Per-quantity is required to avoid “per serving” warnings, which allow manufacturers to shrink serving sizes to evade warning thresholds. Per-100 g or -100 ml is more comparable on the shelf and the global FOPL norm. Finally, warnings should be tied to added sugars so that fruit-only products aren’t penalised, and to total sugar where reformulation is common. Products using non-nutritive sweeteners to reach sugar thresholds should still carry warnings to keep manufacturers from pivoting from sugar to sweeteners in children’s products.

Health and pricing policy

If India adopts a mandatory “high in” warnings system with robust thresholds, GST can also be differentially applied to compliant and noncompliant products. This way, labels can serve as an enforceable bridge between health policy and pricing policy. Products breaching any “high in” threshold — sugar, sodium or saturated fats — shouldn’t enjoy the 5% rate even if they are staples in marketing terms. This could avoid the current mismatch between penalising sugary beverages while discounting sugary foods.

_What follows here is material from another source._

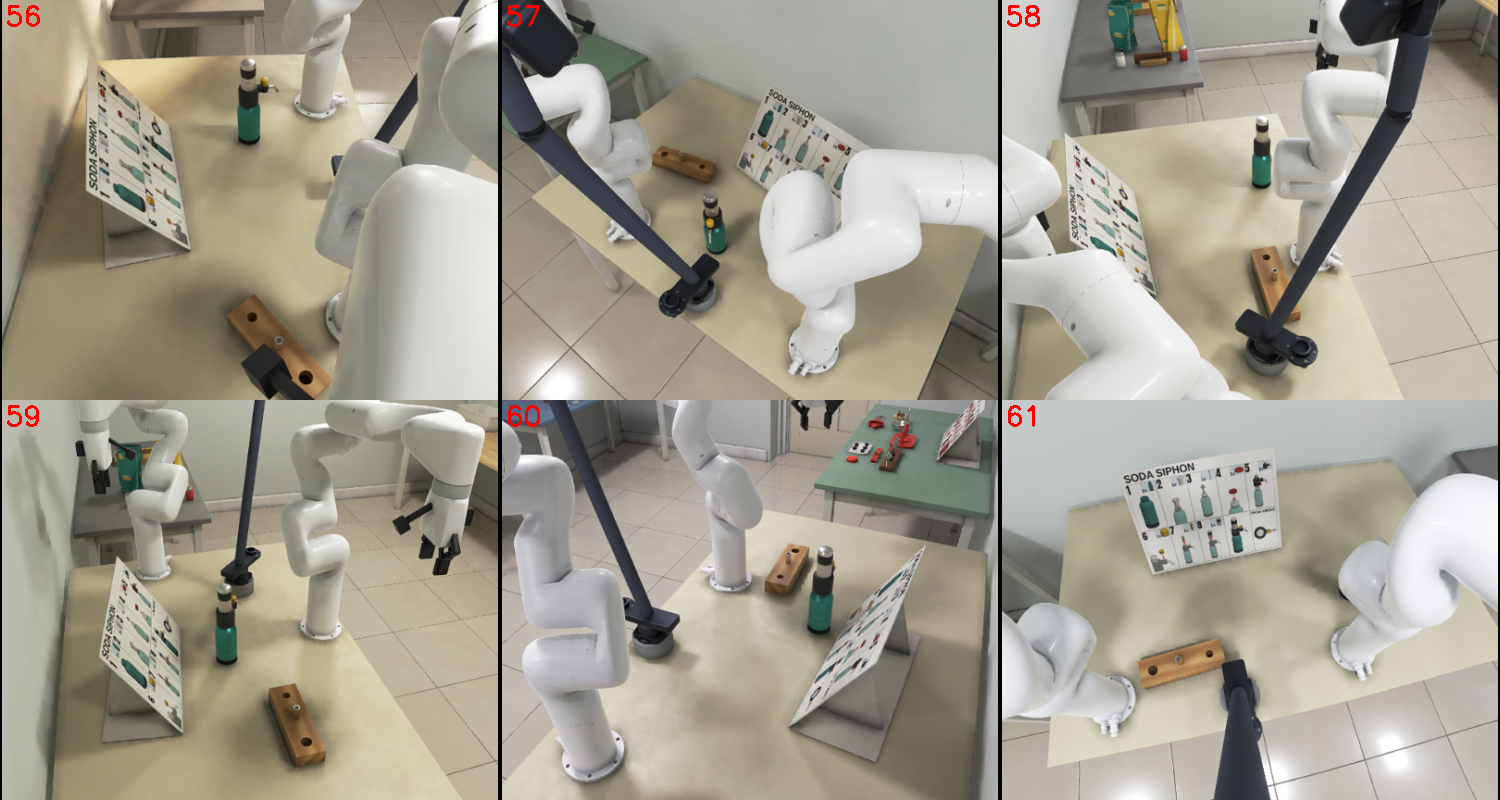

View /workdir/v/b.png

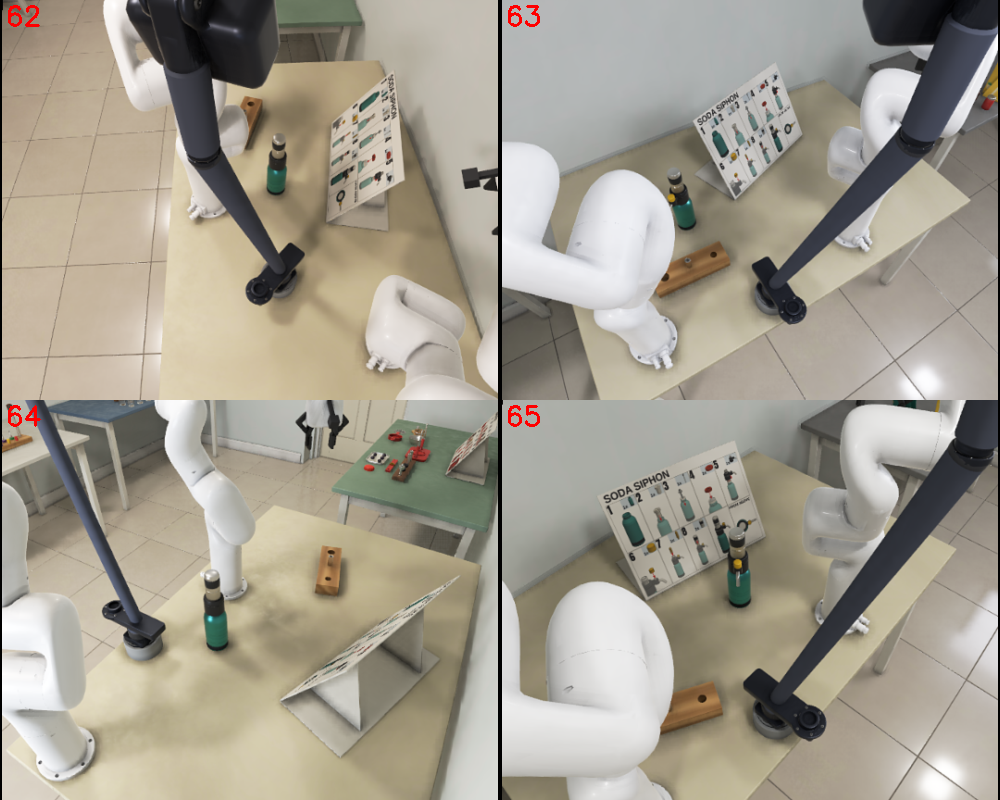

Likewise, if beverages become more expensive but confectionery becomes cheaper, consumers, especially adolescents, may substitute one sugar source for another. A threshold-linked structure can close that gap.

Role of advertisements

Food advertising also plays an important role in connecting tax cuts with changing consumer behaviour. Since 2020, FSSAI regulations have banned ads or the sale of HFSS (high in fat, sugar, salt) foods within 50m of schools. The 2022 guidelines of the Central Consumer Protection Authority restrict misleading ads and impose due diligence on endorsers. The ASCI Code, which was updated in July, also applies content rules and disclosure norms across media platforms.

Yet India still lacks a comprehensive HFSS advertising regime with time-of-day and platform-wide restrictions and automatic linkages to FOPL. In Chile, for example, anything bearing a “high in” sign can’t be advertised to children on TV or online during specific hours. Evidence suggests that child-directed as well as time-based restrictions are more effective than narrow, programme-based limits. India should move in that direction and make ad restrictions across TV, print, and social media contingent on FOPL status.

GST 2.0 won’t improve Indians’ health by itself. Instead, the country needs mandatory FOPL warnings with category-specific, per-quantity thresholds aligned to the WHO-SEARO NPM and ICMR-NIN 2024 guidelines. Second, the GST treatment should be contingent on FOPL status: “high in” products should be taxed 18% or more while compliant products should be taxed 5% or less. Third, the rate cuts shouldn’t discount confectionery and desserts while also hiking drinks. Instead, all products crossing “high in” thresholds should face higher tax and ad limits.

Fourth, the advertising rules should go beyond school-based thinking. If a product carries any “high in” warning, it can’t be advertised to children, can’t be advertised during peak child-viewing hours, and should have restricted placement options on media platforms. Finally, the government should redirect sin-tax revenues to NCD prevention, labelling enforcement, and monitoring reformulation practices.

Robust warning labels and GST rates rationalised along public health lines will help consumers make better dietary choices at a time when the government is expanding access to many foods. Otherwise, GST 2.0 may end up adding to India’s burgeoning NCD burden.